Гость усмехается. Зотов путано и торопливо возражает ему. Дело, говорит он, не в одном внешнем сходстве… да он даже и не сходство, собственно, имел в виду, а скорее свои ощущения… может быть, эти ощущения шатки, болезненны, ну, да это уж другой вопрос… в этом климате сам черт сой­дет с ума, с этим климатом нельзя шутить… а вот, рассуждая о всяческих дальневосточных опасностях, как-то совсем забывают об этом, забывают, что господам арийцам и особен­но нам, русским, следует совершать свои победоносные ше­ствия в тропики с крайней осторожностью, почаще вспоми­ная своих пращуров и завоевание ими Индостана, так знаменательно кончившееся буддизмом: ведь это же мы, арийцы, залезшие после Тибета в тропики, породили это ужасающее в своей непреложной мудрости учение… И за­тем горячо начинает уверять, что «вся сила в том», что он уже видел, чувствовал индийские тропики, может быть, ты­сячи лет тому назад, — глазами и душой своего бесконечно дальнего предка…

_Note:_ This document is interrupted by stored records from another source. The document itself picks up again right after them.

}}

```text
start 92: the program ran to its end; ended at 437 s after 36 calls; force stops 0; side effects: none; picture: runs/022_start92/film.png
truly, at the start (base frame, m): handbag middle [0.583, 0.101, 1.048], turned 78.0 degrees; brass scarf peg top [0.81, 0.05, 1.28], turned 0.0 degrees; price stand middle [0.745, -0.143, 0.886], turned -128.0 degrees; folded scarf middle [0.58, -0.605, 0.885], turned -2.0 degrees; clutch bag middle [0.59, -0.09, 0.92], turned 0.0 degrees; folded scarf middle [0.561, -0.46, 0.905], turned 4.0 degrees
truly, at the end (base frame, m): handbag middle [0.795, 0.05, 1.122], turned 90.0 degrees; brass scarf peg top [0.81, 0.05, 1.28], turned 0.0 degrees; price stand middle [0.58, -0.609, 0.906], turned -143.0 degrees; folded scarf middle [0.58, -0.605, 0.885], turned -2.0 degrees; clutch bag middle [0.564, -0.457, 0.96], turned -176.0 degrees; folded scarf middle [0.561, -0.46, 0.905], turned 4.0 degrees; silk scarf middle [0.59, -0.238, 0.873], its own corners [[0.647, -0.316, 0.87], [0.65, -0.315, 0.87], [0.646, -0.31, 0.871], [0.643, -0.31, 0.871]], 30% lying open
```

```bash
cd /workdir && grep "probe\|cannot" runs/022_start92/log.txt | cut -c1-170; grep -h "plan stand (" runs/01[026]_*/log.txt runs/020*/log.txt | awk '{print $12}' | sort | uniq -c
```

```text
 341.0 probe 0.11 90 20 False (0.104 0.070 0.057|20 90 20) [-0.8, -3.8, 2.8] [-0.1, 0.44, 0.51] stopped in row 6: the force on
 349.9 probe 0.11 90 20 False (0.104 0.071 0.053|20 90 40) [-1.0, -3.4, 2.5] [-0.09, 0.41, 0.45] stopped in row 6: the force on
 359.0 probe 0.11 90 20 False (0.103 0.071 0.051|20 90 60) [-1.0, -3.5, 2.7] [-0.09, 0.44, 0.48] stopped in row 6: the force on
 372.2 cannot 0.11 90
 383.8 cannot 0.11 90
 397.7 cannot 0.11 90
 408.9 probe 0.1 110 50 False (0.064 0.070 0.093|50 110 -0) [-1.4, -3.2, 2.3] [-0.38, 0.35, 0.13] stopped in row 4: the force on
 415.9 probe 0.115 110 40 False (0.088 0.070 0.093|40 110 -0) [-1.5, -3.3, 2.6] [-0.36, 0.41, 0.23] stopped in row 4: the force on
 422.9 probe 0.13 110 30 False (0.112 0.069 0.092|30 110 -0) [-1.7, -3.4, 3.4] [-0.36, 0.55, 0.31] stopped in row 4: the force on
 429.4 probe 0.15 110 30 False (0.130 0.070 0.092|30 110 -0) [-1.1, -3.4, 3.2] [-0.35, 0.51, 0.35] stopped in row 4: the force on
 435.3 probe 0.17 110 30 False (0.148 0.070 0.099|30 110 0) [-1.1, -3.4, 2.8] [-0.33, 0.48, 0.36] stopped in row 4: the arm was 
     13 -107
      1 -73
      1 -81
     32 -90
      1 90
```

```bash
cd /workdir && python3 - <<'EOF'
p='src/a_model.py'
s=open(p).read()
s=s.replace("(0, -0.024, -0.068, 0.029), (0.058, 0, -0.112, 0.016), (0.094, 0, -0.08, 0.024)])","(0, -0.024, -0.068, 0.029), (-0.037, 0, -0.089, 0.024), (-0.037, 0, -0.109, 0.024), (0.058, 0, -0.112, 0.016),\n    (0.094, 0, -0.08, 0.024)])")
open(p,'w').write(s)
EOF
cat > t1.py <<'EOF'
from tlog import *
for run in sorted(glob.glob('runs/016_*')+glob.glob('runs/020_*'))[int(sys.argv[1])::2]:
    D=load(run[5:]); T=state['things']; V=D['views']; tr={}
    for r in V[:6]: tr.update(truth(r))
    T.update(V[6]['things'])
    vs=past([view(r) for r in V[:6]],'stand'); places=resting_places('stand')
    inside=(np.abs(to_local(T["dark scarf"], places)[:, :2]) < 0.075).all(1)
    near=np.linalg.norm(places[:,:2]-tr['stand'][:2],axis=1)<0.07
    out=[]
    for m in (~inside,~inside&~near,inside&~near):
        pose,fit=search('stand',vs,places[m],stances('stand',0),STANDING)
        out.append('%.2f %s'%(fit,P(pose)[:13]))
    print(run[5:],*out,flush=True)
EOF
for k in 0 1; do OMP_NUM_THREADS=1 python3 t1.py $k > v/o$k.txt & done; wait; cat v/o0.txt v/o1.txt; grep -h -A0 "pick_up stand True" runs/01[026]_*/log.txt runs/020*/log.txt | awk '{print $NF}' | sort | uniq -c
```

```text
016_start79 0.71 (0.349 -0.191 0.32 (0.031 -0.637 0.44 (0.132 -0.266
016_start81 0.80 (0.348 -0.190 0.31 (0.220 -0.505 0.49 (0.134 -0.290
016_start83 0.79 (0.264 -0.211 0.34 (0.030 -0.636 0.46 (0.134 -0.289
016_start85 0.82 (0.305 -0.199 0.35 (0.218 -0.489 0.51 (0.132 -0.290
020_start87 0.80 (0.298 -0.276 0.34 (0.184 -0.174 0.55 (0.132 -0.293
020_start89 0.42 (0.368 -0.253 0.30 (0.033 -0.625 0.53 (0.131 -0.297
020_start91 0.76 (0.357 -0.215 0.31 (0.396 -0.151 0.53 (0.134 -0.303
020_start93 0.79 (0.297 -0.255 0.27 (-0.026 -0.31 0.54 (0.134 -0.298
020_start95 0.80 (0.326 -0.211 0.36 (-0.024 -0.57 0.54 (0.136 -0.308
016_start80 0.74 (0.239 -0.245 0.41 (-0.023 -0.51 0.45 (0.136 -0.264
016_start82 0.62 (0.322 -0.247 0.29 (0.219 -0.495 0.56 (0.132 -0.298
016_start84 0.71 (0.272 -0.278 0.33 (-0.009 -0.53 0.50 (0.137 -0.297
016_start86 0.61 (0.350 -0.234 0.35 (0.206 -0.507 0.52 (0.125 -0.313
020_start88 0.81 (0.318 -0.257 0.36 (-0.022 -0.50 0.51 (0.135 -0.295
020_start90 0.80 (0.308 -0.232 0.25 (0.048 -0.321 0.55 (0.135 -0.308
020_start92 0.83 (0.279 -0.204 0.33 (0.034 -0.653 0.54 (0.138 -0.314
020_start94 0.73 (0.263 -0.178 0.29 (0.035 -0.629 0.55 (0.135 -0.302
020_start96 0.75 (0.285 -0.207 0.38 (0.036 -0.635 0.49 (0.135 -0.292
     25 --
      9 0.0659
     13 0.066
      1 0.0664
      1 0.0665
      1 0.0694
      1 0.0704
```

Он говорит, — с тонкостью, страстностью и красноречи­ем, которых никак нельзя было ожидать от него, — что он испытал чувства необыкновенные на пути сюда, в те жар­кие звездные ночи, когда впервые глядел на Южный Крест, на Канопус и на те первозданные звездные туманности, что называются Магеллановыми Облаками, видел Угольные Мешки, эти траурные пролеты в бесконечность мировых пространств, и страшное великолепие Альфы Центавра, иг­равшей на совершенно пустом небосклоне, где точно начи­налось какое-то безмерное, недоступное нашему разуму Ничто… Да, да, восклицает он настойчиво, уставясь на гостя своими черными очками, — совершенно пуст был небосклон вокруг нее! Зрелище нового мира, новых небес раскрыва­лось передо мною, но мне казалось, — и это ощущение было до ужаса живо во мне, уверяю вас! — мне казалось, что я уже видел их когда-то. Все дни и ночи широко размахивала нас в океане плавная мертвая волна. Мы шли навстречу во­сточному муссону, он дул резко и сильно, от его непрестан­ного воздушного тока гудело в реях и рябило в глазах, ход казался быстрым… Просыпаясь по ночам в горячей темноте своей каюты, я шел отдыхать от своего изнурительного сна на верхние палубы, на ветер, под эти звезды — совсем не те, что я видел всю жизнь, с самого рождения и с которыми уже сроднился, совсем, совсем другие, но вместе с тем как будто и не совсем новые, а смутно вспоминаемые. В их туск­лом свете стоял непрестанный шум океана, пароход медлен­но клало с одного бока на другой, и, точно удавленники в се­рых саванах, с распростертыми руками, качались и дрожали возле трубы длинные парусиновые вентиляторы, жадно ло­вившие своими отверстиями свежесть муссона, с которым уже доносилось до нас горячее дыхание нашей страшной Прародины. И тут порою охватывала меня такая тоска, — тоска какого-то бесконечно далекого воспоминания, — что че­ловеческим словом не выразишь даже и сотой доли ее…

Дует слабый, сладкий ветер, дремотно звенят кустарни­ки. Сумерки начинают наливаться тем сказочным оранже­во-золотистым светом, который всегда возникает в тропи­ках вскоре после заката. Оранжево-золотистой пеной ки­пит прибой, в оранжево-золотистом озарении лица и белые одежды… «Как связать то, чем он дивил меня днем, и то, чем дивит теперь?» — думает гость из России про своего удиви­тельного соотечественника. А тот смотрит на него своими черными очками и упрямо повторяет:

— Да, да, я уже был здесь… И вообще, я человек обре­ченный… Если бы вы знали, как страшно запутаны мои дела! Еще больше, кажется, чем душа и мысли! Ну, да из всего есть выход. Дернул собачку револьвера, поглубже всунув его в рот, — все эти дела, мысли и чувства разлетятся к чер­товой матери!